Если бы он знал тогда, зачем ей это надо! На протяжении нескольких лет она упорно и целеустремленно делала деньги, ни словом не обмолвившись ему о своих успехах. А он даже не догадывался, чем она занимается. Господи, какие же еще тайны она от него скрывает! «О, Элен, Элен, Элен!» — повторял он как заклинание. Он огляделся, словно надеясь, что эта комната поможет ему найти разгадку.
Неожиданно раздался звонок. Льюис вздрогнул. Он не сразу понял, что звонит телефон, стоящий на столе у Элен, телефон, который не значился ни в одном справочнике. Некоторое время он тупо смотрел на него, потом подбежал и схватил трубку. Наконец-то он услышит голос ее любовника, голос, который объяснит ему все.

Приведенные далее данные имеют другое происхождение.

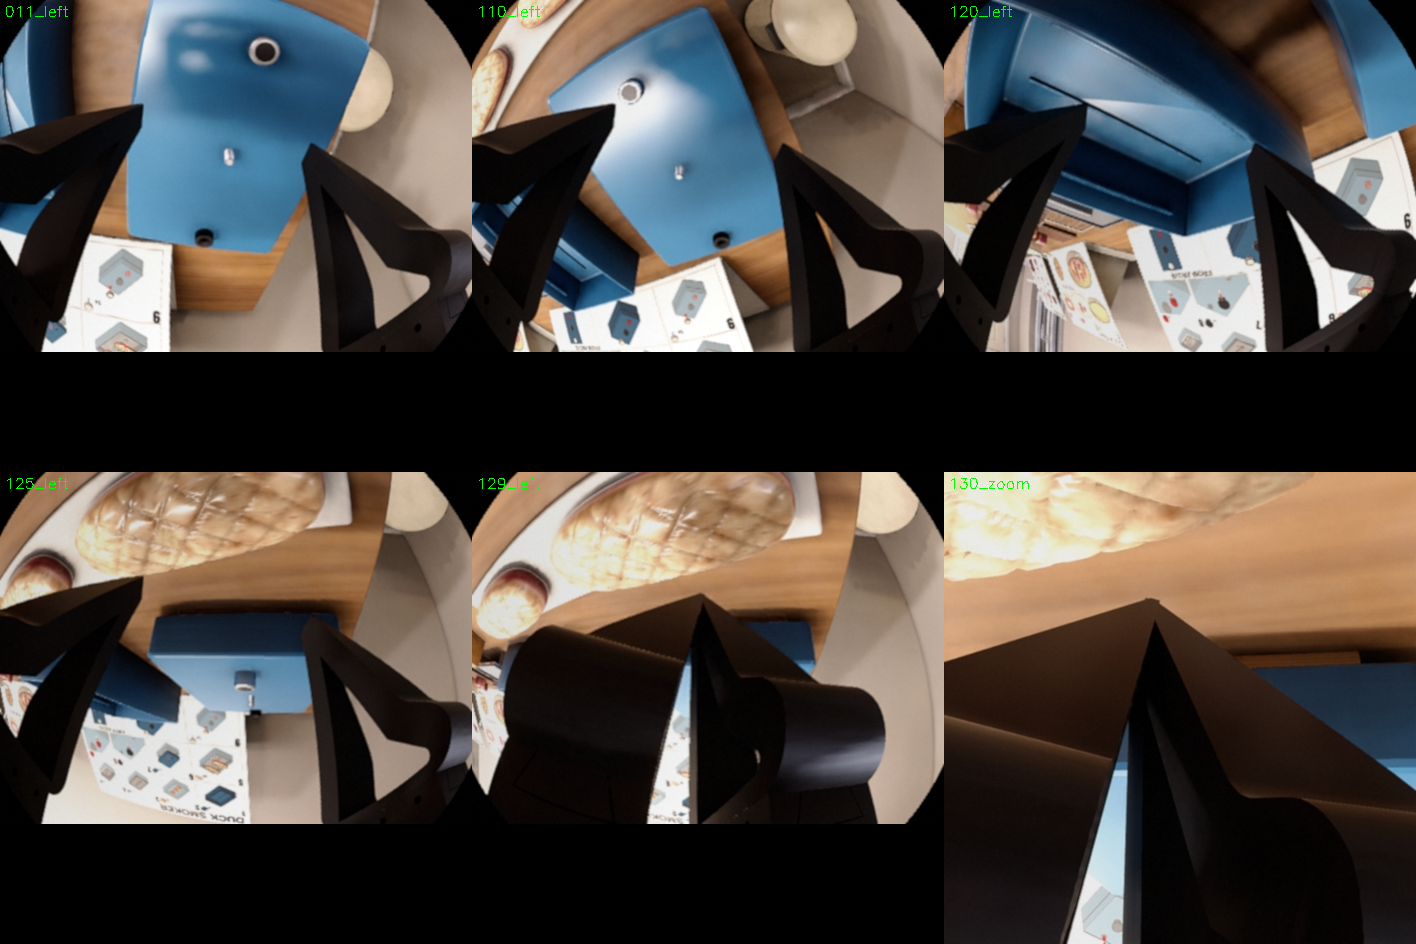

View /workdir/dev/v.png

Он с ненавистью взглянул на телефон и резко проговорил:
— Льюис Синклер слушает.
На другом конце провода молчали. Льюис подобрался. «Если этот негодяй бросит трубку, — подумал он, — если он сейчас бросит трубку…» Неожиданно из трубки донесся робкий, запинающийся женский голос:
— Здравствуйте, мистер Синклер. Вы меня не помните? Я — Стефани Сандрелли. Мы с вами встречались в Канне. Я снимаюсь в одном фильме с вашей женой. Она попросила меня позвонить вам, когда я буду в Лос-Анджелесе, и узнать, все ли в порядке. — Женщина тихонько хихикнула. — По-моему, она просто хотела проверить, сильно ли вы по ней соскучились.

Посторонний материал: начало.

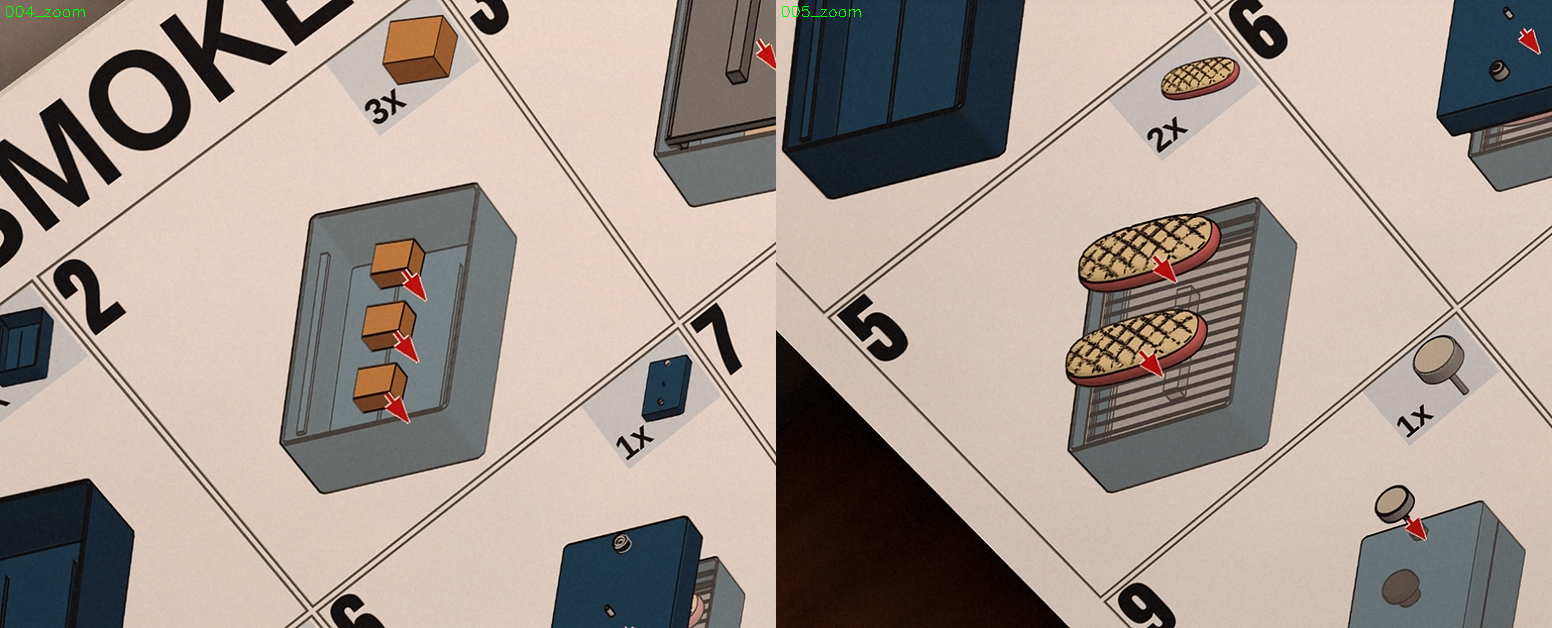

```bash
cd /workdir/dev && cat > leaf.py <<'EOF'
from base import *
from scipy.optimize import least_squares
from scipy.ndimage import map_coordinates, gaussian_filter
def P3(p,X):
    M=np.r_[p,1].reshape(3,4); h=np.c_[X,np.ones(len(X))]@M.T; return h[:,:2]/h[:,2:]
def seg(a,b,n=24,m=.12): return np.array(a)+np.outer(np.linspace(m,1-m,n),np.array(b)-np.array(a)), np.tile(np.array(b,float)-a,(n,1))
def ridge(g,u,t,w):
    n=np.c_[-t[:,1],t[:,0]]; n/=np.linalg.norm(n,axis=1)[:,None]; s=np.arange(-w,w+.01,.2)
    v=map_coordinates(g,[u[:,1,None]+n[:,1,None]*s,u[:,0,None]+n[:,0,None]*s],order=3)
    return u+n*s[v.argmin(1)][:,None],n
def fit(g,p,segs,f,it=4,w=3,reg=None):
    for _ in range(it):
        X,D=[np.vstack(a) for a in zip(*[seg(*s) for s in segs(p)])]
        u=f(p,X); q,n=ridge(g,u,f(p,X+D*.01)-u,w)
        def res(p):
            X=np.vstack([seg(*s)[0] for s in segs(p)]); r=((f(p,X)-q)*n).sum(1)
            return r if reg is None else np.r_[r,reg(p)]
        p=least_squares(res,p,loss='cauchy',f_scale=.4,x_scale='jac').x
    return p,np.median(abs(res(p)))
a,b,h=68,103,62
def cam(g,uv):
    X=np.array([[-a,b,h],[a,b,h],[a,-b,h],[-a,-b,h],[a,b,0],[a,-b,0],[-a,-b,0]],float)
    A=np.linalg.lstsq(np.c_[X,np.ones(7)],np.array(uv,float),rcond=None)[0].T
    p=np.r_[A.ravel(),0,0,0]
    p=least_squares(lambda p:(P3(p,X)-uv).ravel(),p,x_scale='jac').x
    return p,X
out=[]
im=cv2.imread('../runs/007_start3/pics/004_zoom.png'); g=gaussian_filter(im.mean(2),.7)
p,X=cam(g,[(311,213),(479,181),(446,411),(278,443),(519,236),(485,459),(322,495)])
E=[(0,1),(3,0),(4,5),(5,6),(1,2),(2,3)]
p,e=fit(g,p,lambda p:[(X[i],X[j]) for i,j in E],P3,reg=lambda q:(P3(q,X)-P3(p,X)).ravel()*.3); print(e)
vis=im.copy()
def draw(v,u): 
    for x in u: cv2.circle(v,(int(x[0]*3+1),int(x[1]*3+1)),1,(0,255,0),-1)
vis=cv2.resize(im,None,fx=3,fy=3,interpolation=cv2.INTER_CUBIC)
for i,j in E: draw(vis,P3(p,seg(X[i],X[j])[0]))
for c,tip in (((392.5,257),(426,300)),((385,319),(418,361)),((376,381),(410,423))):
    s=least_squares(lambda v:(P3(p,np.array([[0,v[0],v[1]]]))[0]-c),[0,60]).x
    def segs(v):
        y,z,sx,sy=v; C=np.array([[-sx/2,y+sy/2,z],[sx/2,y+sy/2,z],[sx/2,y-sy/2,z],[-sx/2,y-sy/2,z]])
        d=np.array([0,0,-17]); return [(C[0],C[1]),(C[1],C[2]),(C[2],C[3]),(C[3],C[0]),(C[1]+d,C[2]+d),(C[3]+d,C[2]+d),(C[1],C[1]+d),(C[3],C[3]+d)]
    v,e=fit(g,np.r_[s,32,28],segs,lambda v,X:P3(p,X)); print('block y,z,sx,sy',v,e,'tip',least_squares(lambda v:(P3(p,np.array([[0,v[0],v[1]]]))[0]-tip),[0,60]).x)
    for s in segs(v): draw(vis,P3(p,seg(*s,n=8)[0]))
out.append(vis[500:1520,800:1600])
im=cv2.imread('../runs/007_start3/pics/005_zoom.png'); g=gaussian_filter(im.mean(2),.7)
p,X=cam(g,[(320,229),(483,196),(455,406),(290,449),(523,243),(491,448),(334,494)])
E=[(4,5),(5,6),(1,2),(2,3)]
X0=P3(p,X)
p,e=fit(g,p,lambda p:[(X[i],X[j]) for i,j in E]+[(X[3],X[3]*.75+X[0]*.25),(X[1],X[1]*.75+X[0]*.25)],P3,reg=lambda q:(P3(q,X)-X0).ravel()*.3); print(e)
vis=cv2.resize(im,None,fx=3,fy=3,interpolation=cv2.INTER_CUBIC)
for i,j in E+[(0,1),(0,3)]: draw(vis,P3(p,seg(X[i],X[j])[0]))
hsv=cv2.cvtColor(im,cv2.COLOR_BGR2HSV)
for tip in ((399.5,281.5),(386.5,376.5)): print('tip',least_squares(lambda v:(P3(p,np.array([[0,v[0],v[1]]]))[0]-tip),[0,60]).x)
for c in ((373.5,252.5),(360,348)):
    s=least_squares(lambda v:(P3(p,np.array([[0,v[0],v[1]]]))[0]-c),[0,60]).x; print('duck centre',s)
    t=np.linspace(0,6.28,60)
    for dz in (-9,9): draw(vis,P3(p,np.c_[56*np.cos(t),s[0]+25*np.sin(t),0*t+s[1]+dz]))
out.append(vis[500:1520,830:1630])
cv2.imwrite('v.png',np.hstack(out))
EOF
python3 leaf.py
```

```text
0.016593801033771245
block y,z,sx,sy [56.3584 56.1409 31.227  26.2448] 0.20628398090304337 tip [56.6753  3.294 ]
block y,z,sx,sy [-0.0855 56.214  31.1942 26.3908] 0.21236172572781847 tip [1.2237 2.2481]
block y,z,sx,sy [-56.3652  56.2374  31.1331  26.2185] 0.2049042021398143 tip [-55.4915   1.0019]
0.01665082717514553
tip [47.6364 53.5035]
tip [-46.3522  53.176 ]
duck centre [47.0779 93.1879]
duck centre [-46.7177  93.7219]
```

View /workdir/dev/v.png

Льюис нахмурился. Даже в своем теперешнем состоянии он понимал, что Элен ни за что не обратилась бы к постороннему человеку с такой просьбой.
— Простите, я не расслышал, как ваше имя?
— Стефани. Стефани Сандрелли.
В ту же минуту он ее вспомнил. Ну да, это та девица, которая прогуливалась в парке отеля «Кап д'Антиб». Перед глазами встала копна платиновых волос, пышный бюст и узкое белое платье, подчеркивающее соблазнительные формы… Он колебался не больше секунды. «Два года», — подумал он и произнес уверенным и небрежным тоном, каким привык разговаривать с девушками:
— Очень рад, что вы позвонили, Стефани. Нам непременно нужно увидеться. Надеюсь, вы не откажетесь, если я предложу вам поужинать сегодня вместе?
— Не откажусь, — прошелестел в трубке робкий голосок.
Вот так это все и началось.
Съемки «Беглецов» подошли к концу. Элен вернулась в Нью-Йорк и поселилась в отеле «Плаза Атене».
Номер был тот же, что и всегда, — уютный, прохладный, с окнами, выходящими на Центральный парк. Элен посмотрела на улицу. Город плавился от зноя; листья на деревьях побурели и свернулись; лошади, запряженные в старинный шарабан, потели и переступали ногами в ожидании туристов. Конец июля, жара почти как в Алабаме. Элен облокотилась на подоконник. Где-то вдали завыла сирена.
Она уже привыкла к гостиничным номерам и давно перестала обращать внимание на интерьер. Иногда ей казалось, что она так и будет вести эту кочевую жизнь, что у нее вообще нет дома и даже вилла в Лос-Анджелесе — всего лишь очередное временное пристанище.
Она равнодушно оглядела номер: тяжелые парчовые шторы, живописными складками обрамлявшие окна; белые, вышитые, туго накрахмаленные простыни; сухой воздух, наэлектризованный до такой степени, что от металлических предметов било током; картины, развешанные точно на одинаковом расстоянии друг от друга, — красивые, добротные и безликие, не способные оскорбить ничей вкус.